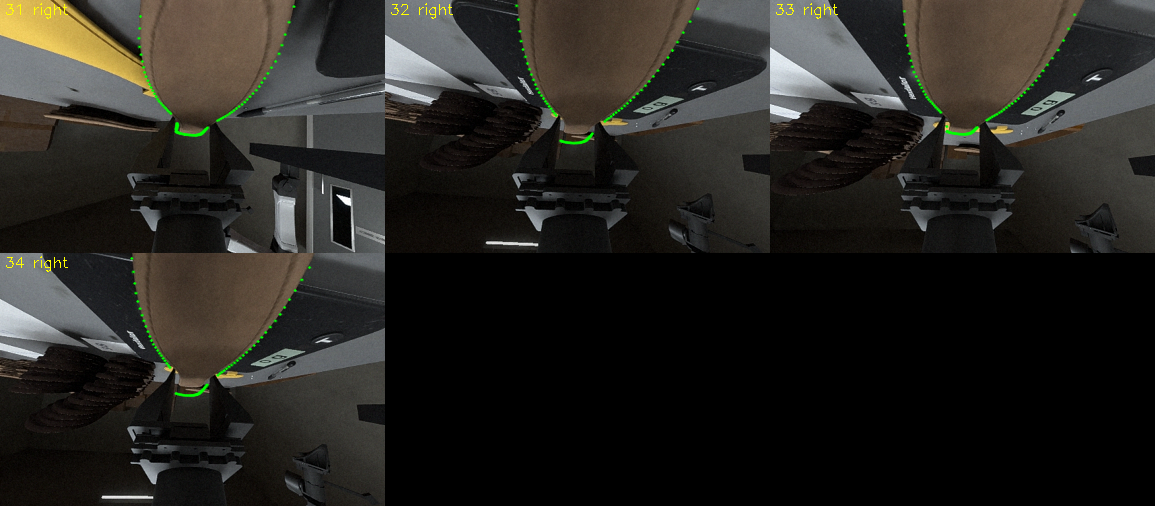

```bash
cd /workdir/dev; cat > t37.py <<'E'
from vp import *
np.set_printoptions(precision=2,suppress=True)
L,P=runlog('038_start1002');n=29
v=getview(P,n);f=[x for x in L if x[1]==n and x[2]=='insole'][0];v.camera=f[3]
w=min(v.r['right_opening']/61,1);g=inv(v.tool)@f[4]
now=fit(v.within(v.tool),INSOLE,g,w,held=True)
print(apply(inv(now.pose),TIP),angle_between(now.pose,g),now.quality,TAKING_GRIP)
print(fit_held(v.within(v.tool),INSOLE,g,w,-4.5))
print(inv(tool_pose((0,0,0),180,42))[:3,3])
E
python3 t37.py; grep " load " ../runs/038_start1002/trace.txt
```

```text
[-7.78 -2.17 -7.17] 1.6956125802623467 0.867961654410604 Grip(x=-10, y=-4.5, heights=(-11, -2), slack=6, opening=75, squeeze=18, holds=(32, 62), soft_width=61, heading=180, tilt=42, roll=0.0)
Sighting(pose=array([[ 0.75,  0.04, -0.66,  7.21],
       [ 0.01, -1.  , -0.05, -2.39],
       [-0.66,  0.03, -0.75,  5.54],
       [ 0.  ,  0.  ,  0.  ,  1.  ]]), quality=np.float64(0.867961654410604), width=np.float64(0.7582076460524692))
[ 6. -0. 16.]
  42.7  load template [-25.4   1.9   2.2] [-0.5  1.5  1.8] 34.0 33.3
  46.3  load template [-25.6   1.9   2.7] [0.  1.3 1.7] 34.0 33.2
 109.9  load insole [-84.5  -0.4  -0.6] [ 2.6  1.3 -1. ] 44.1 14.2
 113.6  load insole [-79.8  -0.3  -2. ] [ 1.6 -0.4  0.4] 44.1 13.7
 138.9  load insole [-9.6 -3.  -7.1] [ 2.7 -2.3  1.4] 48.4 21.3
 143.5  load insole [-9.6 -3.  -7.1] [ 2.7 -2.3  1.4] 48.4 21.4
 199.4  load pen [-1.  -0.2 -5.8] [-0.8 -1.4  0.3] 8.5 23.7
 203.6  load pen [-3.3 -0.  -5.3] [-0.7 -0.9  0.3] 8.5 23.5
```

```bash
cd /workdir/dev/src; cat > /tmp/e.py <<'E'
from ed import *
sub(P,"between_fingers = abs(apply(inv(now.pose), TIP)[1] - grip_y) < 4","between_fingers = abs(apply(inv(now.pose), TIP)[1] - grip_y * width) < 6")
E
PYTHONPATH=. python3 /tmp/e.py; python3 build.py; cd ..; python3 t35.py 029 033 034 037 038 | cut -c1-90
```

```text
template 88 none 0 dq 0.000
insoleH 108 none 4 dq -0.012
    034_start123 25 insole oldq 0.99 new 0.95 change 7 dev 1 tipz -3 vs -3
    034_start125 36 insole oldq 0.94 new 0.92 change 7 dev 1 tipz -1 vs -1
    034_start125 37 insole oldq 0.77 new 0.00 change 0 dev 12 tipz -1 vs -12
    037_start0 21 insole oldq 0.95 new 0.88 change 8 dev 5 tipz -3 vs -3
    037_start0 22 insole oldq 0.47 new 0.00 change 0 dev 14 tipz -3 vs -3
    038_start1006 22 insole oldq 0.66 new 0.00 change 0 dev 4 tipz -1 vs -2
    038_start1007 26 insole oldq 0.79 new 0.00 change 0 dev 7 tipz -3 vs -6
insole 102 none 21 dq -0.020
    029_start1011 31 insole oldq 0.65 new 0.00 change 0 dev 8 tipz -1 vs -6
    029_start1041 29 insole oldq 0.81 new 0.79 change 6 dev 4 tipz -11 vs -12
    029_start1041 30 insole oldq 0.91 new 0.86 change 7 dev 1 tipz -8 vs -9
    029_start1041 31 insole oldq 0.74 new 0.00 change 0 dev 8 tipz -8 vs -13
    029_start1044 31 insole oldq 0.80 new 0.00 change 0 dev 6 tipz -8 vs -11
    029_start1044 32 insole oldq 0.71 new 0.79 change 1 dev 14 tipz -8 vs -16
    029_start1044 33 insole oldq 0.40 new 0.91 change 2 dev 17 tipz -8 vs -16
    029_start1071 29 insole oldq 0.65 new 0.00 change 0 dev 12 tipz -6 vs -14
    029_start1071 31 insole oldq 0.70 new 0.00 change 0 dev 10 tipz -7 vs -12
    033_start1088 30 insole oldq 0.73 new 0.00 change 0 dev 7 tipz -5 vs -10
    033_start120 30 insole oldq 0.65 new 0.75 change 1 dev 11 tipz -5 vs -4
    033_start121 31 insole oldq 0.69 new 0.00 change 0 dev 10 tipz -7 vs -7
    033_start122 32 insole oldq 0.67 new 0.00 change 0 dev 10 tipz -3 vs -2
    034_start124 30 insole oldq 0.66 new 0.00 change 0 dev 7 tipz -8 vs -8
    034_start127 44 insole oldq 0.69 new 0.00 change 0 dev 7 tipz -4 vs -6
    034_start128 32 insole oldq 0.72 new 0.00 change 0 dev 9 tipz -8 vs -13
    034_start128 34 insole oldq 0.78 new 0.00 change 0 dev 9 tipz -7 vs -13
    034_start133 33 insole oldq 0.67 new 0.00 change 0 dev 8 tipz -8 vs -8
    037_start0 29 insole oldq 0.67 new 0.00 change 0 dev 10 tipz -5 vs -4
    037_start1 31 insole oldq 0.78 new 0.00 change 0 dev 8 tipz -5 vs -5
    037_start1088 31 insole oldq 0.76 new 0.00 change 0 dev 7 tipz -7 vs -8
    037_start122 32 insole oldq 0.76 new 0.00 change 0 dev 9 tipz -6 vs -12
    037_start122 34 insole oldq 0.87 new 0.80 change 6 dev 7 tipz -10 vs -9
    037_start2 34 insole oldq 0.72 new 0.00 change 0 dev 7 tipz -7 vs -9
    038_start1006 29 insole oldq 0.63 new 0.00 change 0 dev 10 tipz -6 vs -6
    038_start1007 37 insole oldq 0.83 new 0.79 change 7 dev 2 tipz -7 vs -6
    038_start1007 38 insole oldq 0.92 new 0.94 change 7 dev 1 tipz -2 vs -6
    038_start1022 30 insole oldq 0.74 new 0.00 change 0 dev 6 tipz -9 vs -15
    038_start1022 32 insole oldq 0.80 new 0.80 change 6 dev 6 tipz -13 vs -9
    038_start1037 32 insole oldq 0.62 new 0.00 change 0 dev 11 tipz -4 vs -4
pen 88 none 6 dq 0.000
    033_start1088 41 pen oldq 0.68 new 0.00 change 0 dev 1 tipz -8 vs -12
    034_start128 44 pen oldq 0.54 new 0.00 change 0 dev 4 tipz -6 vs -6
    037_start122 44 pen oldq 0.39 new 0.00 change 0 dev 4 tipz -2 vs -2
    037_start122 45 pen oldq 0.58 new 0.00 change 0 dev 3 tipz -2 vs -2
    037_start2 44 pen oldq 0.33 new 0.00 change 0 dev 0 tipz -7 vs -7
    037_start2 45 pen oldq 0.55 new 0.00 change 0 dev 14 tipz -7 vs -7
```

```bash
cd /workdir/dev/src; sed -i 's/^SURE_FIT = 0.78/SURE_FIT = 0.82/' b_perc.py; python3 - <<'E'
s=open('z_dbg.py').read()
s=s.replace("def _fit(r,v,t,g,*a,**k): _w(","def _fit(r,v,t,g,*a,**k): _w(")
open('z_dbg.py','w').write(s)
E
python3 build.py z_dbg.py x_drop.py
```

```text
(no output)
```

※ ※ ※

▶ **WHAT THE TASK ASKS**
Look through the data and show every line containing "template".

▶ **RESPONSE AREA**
  42.7  load template [-25.4   1.9   2.2] [-0.5  1.5  1.8] 34.0 33.3
  46.3  load template [-25.6   1.9   2.7] [0.  1.3 1.7] 34.0 33.2
template 88 none 0 dq 0.000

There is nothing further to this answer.